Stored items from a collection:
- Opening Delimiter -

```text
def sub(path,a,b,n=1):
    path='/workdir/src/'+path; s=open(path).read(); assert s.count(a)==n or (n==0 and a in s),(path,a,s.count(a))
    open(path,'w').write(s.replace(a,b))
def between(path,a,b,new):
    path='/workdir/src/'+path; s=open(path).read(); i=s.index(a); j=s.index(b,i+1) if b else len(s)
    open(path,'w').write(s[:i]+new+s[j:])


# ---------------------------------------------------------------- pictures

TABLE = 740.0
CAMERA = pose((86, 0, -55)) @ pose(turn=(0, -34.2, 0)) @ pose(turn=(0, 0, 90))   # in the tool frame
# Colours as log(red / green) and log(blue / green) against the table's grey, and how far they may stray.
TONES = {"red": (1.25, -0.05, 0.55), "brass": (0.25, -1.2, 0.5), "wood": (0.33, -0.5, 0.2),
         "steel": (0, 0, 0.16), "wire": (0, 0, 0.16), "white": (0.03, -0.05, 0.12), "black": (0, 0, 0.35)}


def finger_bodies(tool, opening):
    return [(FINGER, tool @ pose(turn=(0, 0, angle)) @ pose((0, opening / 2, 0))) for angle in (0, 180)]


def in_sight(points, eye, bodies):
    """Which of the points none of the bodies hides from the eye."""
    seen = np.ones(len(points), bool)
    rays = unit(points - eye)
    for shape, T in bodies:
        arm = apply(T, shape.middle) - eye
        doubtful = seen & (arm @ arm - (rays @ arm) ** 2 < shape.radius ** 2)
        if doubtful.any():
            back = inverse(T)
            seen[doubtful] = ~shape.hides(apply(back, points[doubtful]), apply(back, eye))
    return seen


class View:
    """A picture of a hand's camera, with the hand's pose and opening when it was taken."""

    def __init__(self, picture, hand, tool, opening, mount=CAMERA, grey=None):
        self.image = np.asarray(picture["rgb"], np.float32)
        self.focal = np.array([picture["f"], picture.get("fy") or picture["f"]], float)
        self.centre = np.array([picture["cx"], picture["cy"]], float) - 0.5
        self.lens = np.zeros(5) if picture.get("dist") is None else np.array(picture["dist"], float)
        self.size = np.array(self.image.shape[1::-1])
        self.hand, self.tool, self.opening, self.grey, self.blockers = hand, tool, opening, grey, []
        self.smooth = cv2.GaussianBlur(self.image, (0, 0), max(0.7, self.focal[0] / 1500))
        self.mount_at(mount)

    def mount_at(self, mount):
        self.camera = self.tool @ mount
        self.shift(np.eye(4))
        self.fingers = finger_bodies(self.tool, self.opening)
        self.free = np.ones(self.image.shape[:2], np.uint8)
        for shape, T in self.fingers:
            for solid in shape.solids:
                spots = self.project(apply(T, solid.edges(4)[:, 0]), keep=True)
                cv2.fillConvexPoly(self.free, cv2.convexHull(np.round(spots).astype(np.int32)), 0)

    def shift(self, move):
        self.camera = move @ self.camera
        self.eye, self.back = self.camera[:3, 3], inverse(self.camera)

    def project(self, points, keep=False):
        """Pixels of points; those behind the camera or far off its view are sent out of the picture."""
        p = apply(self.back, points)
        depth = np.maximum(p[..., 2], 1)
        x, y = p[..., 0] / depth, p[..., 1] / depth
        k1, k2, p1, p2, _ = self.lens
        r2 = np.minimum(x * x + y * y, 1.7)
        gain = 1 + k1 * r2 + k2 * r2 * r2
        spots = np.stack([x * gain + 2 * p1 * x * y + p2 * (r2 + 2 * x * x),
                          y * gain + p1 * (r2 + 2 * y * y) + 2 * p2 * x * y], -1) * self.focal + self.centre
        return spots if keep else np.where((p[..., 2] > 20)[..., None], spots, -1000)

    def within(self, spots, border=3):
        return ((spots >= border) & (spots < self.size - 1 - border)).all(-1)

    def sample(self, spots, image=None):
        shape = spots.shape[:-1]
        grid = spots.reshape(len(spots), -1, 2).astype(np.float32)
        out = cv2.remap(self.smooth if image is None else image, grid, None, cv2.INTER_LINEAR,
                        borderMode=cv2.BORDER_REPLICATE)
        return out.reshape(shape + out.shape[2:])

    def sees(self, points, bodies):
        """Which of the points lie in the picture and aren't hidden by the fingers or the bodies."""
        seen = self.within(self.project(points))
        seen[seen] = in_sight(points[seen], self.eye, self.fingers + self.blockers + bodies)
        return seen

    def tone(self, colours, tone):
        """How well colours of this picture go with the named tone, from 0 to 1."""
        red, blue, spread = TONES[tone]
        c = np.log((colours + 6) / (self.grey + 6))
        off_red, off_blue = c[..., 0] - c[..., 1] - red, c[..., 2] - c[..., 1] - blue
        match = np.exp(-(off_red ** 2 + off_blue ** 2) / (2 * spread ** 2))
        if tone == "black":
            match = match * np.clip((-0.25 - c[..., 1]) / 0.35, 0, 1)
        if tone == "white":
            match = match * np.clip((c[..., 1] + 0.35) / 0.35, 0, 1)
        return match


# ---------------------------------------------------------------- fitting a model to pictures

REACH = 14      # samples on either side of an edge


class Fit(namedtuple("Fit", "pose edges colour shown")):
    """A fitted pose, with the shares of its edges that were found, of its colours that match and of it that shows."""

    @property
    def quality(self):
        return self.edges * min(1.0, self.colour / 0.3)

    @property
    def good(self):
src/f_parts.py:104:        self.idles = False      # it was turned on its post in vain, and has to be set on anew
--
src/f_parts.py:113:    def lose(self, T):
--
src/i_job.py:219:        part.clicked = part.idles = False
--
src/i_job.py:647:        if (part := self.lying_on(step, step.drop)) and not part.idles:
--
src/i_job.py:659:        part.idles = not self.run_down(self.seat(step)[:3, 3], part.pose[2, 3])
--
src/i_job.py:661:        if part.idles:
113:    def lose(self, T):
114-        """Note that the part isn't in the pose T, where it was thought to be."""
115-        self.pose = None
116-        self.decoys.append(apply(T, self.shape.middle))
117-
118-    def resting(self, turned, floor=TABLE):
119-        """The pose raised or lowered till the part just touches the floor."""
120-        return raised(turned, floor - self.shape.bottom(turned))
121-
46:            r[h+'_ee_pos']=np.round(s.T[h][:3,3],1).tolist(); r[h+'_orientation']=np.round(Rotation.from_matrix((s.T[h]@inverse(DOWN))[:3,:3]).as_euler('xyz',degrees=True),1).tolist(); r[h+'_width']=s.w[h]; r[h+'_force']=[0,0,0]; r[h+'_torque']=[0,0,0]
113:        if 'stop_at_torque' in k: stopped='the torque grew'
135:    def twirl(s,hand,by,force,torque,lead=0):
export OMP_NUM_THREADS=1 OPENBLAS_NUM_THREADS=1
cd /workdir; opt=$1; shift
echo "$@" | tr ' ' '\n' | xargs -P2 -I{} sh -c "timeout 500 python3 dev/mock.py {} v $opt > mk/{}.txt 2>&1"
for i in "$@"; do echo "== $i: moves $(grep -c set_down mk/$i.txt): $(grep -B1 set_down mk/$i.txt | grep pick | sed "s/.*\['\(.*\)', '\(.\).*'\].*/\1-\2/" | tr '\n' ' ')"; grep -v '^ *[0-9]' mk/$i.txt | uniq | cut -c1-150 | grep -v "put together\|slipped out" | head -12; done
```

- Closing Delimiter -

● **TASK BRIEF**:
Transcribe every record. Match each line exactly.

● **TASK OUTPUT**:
```text
def sub(path,a,b,n=1):
    path='/workdir/src/'+path; s=open(path).read(); assert s.count(a)==n or (n==0 and a in s),(path,a,s.count(a))
    open(path,'w').write(s.replace(a,b))
def between(path,a,b,new):
    path='/workdir/src/'+path; s=open(path).read(); i=s.index(a); j=s.index(b,i+1) if b else len(s)
    open(path,'w').write(s[:i]+new+s[j:])


# ---------------------------------------------------------------- pictures

TABLE = 740.0
CAMERA = pose((86, 0, -55)) @ pose(turn=(0, -34.2, 0)) @ pose(turn=(0, 0, 90))   # in the tool frame
# Colours as log(red / green) and log(blue / green) against the table's grey, and how far they may stray.
TONES = {"red": (1.25, -0.05, 0.55), "brass": (0.25, -1.2, 0.5), "wood": (0.33, -0.5, 0.2),
         "steel": (0, 0, 0.16), "wire": (0, 0, 0.16), "white": (0.03, -0.05, 0.12), "black": (0, 0, 0.35)}


def finger_bodies(tool, opening):
    return [(FINGER, tool @ pose(turn=(0, 0, angle)) @ pose((0, opening / 2, 0))) for angle in (0, 180)]


def in_sight(points, eye, bodies):
    """Which of the points none of the bodies hides from the eye."""
    seen = np.ones(len(points), bool)
    rays = unit(points - eye)
    for shape, T in bodies:
        arm = apply(T, shape.middle) - eye
        doubtful = seen & (arm @ arm - (rays @ arm) ** 2 < shape.radius ** 2)
        if doubtful.any():
            back = inverse(T)
            seen[doubtful] = ~shape.hides(apply(back, points[doubtful]), apply(back, eye))
    return seen


class View:
    """A picture of a hand's camera, with the hand's pose and opening when it was taken."""

    def __init__(self, picture, hand, tool, opening, mount=CAMERA, grey=None):
        self.image = np.asarray(picture["rgb"], np.float32)
        self.focal = np.array([picture["f"], picture.get("fy") or picture["f"]], float)
        self.centre = np.array([picture["cx"], picture["cy"]], float) - 0.5
        self.lens = np.zeros(5) if picture.get("dist") is None else np.array(picture["dist"], float)
        self.size = np.array(self.image.shape[1::-1])
        self.hand, self.tool, self.opening, self.grey, self.blockers = hand, tool, opening, grey, []
        self.smooth = cv2.GaussianBlur(self.image, (0, 0), max(0.7, self.focal[0] / 1500))
        self.mount_at(mount)

    def mount_at(self, mount):
        self.camera = self.tool @ mount
        self.shift(np.eye(4))
        self.fingers = finger_bodies(self.tool, self.opening)
        self.free = np.ones(self.image.shape[:2], np.uint8)
        for shape, T in self.fingers:
            for solid in shape.solids:
                spots = self.project(apply(T, solid.edges(4)[:, 0]), keep=True)
                cv2.fillConvexPoly(self.free, cv2.convexHull(np.round(spots).astype(np.int32)), 0)

    def shift(self, move):
        self.camera = move @ self.camera
        self.eye, self.back = self.camera[:3, 3], inverse(self.camera)

    def project(self, points, keep=False):
        """Pixels of points; those behind the camera or far off its view are sent out of the picture."""
        p = apply(self.back, points)
        depth = np.maximum(p[..., 2], 1)
        x, y = p[..., 0] / depth, p[..., 1] / depth
        k1, k2, p1, p2, _ = self.lens
        r2 = np.minimum(x * x + y * y, 1.7)
        gain = 1 + k1 * r2 + k2 * r2 * r2
        spots = np.stack([x * gain + 2 * p1 * x * y + p2 * (r2 + 2 * x * x),
                          y * gain + p1 * (r2 + 2 * y * y) + 2 * p2 * x * y], -1) * self.focal + self.centre
        return spots if keep else np.where((p[..., 2] > 20)[..., None], spots, -1000)

    def within(self, spots, border=3):
        return ((spots >= border) & (spots < self.size - 1 - border)).all(-1)

    def sample(self, spots, image=None):
        shape = spots.shape[:-1]
        grid = spots.reshape(len(spots), -1, 2).astype(np.float32)
        out = cv2.remap(self.smooth if image is None else image, grid, None, cv2.INTER_LINEAR,
                        borderMode=cv2.BORDER_REPLICATE)
        return out.reshape(shape + out.shape[2:])

    def sees(self, points, bodies):
        """Which of the points lie in the picture and aren't hidden by the fingers or the bodies."""
        seen = self.within(self.project(points))
        seen[seen] = in_sight(points[seen], self.eye, self.fingers + self.blockers + bodies)
        return seen

    def tone(self, colours, tone):
        """How well colours of this picture go with the named tone, from 0 to 1."""
        red, blue, spread = TONES[tone]
        c = np.log((colours + 6) / (self.grey + 6))
        off_red, off_blue = c[..., 0] - c[..., 1] - red, c[..., 2] - c[..., 1] - blue
        match = np.exp(-(off_red ** 2 + off_blue ** 2) / (2 * spread ** 2))
        if tone == "black":
            match = match * np.clip((-0.25 - c[..., 1]) / 0.35, 0, 1)
        if tone == "white":
            match = match * np.clip((c[..., 1] + 0.35) / 0.35, 0, 1)
        return match


# ---------------------------------------------------------------- fitting a model to pictures

REACH = 14      # samples on either side of an edge


class Fit(namedtuple("Fit", "pose edges colour shown")):
    """A fitted pose, with the shares of its edges that were found, of its colours that match and of it that shows."""

    @property
    def quality(self):
        return self.edges * min(1.0, self.colour / 0.3)

    @property
    def good(self):
src/f_parts.py:104:        self.idles = False      # it was turned on its post in vain, and has to be set on anew
--
src/f_parts.py:113:    def lose(self, T):
--
src/i_job.py:219:        part.clicked = part.idles = False
--
src/i_job.py:647:        if (part := self.lying_on(step, step.drop)) and not part.idles:
--
src/i_job.py:659:        part.idles = not self.run_down(self.seat(step)[:3, 3], part.pose[2, 3])
--
src/i_job.py:661:        if part.idles:
113:    def lose(self, T):
114-        """Note that the part isn't in the pose T, where it was thought to be."""
115-        self.pose = None
116-        self.decoys.append(apply(T, self.shape.middle))
117-
118-    def resting(self, turned, floor=TABLE):
119-        """The pose raised or lowered till the part just touches the floor."""
120-        return raised(turned, floor - self.shape.bottom(turned))
121-
46:            r[h+'_ee_pos']=np.round(s.T[h][:3,3],1).tolist(); r[h+'_orientation']=np.round(Rotation.from_matrix((s.T[h]@inverse(DOWN))[:3,:3]).as_euler('xyz',degrees=True),1).tolist(); r[h+'_width']=s.w[h]; r[h+'_force']=[0,0,0]; r[h+'_torque']=[0,0,0]
113:        if 'stop_at_torque' in k: stopped='the torque grew'
135:    def twirl(s,hand,by,force,torque,lead=0):
export OMP_NUM_THREADS=1 OPENBLAS_NUM_THREADS=1
cd /workdir; opt=$1; shift
echo "$@" | tr ' ' '\n' | xargs -P2 -I{} sh -c "timeout 500 python3 dev/mock.py {} v $opt > mk/{}.txt 2>&1"
for i in "$@"; do echo "== $i: moves $(grep -c set_down mk/$i.txt): $(grep -B1 set_down mk/$i.txt | grep pick | sed "s/.*\['\(.*\)', '\(.\).*'\].*/\1-\2/" | tr '\n' ' ')"; grep -v '^ *[0-9]' mk/$i.txt | uniq | cut -c1-150 | grep -v "put together\|slipped out" | head -12; done
```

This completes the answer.